No birth control method (barring abstention) is 100% effective of course but, as we’ve reported previously, Natural Cycles’ aggressive marketing and PR has lacked nuance and attempted to downplay concerns about the complexity of its system and the chance of failure even though the product’s performance is impacted by multiple individual factors — from illness, to irregular periods. Which risks being irresponsible.
In the ruling, the ASA flags up the relative complexity of Natural Cycles’ system vs more established forms of contraception — pointing out that:
The Natural Cycles app required considerably more user input than most forms of contraception, with the need to take and input body temperature measurements several times a week, recording when intercourse had taken place, supplemented with LH measurements, abstention or alternative methods of contraception during the fertile period.
The company also remains under investigation in Sweden by the medical regulator after a local hospital reported a number of unwanted pregnancies among users of the app.
Despite all that, Natural Cycles’ website bills its product as “effective contraception”, claiming the app is “93% effective under typical use” and making the further (and confusing worded) claim that: “With using the app perfectly, i.e. if you never have unprotected intercourse on red days, Natural Cycles is 99% effective, which means 1 woman out of 100 get pregnant during one year of use.”
Perfect use of the app actually means a woman would accurately perform daily measurement of her body temperature without fail or fault, and before she’s even sat up in bed, at least several times a week, correctly inputting the data.

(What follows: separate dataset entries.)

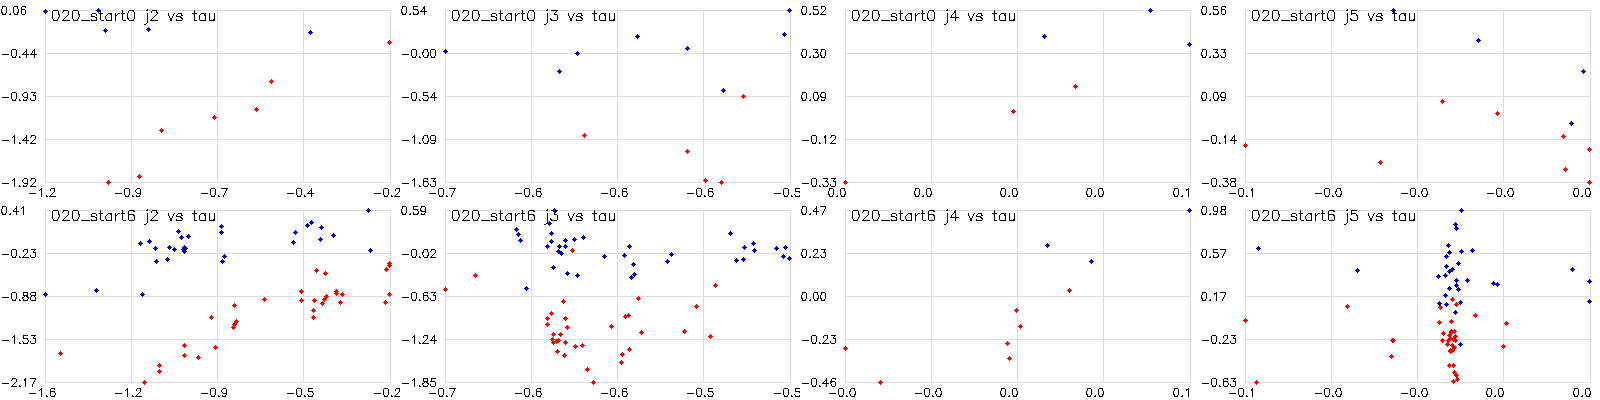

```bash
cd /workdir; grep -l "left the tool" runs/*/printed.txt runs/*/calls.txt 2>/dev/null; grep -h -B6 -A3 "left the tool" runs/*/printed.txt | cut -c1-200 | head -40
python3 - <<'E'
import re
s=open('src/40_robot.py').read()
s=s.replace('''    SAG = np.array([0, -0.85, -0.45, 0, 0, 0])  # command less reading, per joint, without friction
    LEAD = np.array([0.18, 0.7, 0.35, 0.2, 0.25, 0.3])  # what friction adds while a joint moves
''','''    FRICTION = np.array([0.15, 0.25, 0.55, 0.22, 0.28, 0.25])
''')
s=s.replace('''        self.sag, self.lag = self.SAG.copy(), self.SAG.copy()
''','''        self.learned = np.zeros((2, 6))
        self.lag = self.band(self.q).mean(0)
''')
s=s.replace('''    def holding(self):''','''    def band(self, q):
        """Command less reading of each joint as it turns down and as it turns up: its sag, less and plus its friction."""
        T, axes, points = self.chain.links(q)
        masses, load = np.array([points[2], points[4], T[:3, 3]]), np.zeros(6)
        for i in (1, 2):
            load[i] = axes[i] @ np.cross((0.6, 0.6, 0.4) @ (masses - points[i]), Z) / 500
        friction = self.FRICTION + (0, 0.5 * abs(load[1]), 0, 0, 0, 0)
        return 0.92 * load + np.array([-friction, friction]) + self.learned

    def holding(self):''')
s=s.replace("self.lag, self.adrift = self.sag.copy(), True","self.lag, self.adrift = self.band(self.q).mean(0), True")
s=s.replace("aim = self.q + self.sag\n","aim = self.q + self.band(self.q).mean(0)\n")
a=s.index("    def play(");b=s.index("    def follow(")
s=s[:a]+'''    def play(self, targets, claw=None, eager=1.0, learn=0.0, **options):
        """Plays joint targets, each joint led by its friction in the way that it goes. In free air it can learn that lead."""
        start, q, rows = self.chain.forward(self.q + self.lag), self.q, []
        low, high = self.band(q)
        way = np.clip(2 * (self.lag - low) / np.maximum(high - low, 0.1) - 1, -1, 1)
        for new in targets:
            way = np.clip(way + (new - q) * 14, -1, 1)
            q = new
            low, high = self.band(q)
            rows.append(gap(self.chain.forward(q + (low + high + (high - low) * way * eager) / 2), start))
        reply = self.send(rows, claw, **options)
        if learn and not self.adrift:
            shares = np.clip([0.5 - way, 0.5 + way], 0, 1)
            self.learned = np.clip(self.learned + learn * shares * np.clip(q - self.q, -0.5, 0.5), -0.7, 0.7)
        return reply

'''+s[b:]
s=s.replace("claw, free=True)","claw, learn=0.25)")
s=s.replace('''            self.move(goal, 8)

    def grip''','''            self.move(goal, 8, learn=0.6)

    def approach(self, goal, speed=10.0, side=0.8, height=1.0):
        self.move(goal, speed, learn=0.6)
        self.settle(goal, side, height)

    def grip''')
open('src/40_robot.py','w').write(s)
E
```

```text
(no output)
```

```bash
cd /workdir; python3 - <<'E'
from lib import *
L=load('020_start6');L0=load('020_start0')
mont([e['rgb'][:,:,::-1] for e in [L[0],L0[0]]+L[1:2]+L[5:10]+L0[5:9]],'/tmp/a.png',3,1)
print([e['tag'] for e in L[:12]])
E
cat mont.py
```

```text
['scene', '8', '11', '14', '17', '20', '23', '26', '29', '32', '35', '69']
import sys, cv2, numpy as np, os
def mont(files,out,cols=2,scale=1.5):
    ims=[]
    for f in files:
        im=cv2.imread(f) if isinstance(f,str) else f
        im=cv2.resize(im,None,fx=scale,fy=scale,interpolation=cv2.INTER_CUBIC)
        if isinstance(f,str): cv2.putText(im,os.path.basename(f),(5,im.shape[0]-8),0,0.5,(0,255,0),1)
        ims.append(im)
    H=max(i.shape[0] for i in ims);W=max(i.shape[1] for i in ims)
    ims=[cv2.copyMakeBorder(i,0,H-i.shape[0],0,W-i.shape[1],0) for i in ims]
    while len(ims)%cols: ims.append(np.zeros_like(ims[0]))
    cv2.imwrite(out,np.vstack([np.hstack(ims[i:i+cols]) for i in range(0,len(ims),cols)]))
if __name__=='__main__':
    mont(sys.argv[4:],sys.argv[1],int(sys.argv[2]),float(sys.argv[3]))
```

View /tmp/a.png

Forgetting to do so once because — say — you got up to go to the toilet or were otherwise interrupted before taking or inputting a reading could constitute imperfect use.
The BBC spoke to a women who says she made the decision to use the app after seeing that 99% effective claim in Natural Cycles’ marketing on Instagram — and subsequently fell pregnant while using it. “I was sort of sucked into this “99% effective” [claim],” the women told the broadcaster. “You know “even more effective than the pill”… What could possibly go wrong?”
In its ruling, the regulator said it investigated two issues related to the advert run by Natural Cycles on Facebook on July 20, 2017, and both issues were upheld.
The complaints were that Natural Cycles’ advert included misleading and unsubstantiated claims — specifically that the product was: 1. “Highly accurate contraceptive app”; and 2. “Clinically tested alternative to birth control methods”.
Natural Cycles told the ASA that the latter claim is in fact a quote from a Business Insider article which it “considered to be correct” and had thus reproduced in its marketing.
After taking expert evidence, and reviewing three published papers on accumulated data obtained from the app, the regulator deemed the combination of the two claims to be misleading.
It writes:
We considered that in isolation, the claim “clinically tested alternative to birth control methods” was unlikely to mislead. However, when presented alongside the accompanying claim “Highly accurate contraceptive app”, it further contributed to the impression that the app was a precise and reliable method of preventing pregnancies which could be used in place of other established birth control methods, including those which were highly reliable in preventing unwanted pregnancies. Because the evidence did not demonstrate that in typical-use it was “highly accurate” and because it was significantly less effective than the most reliable birth control methods, we considered that in the context of the ad the claim was likely to mislead.
The ASA also found the advert to have breached rules for substantiation and exaggeration of marketing messages in the Medicines, medical devices, health-related products and beauty products category, as well as being misleading.
At the time of writing Natural Cycles had not responded to requests for comment.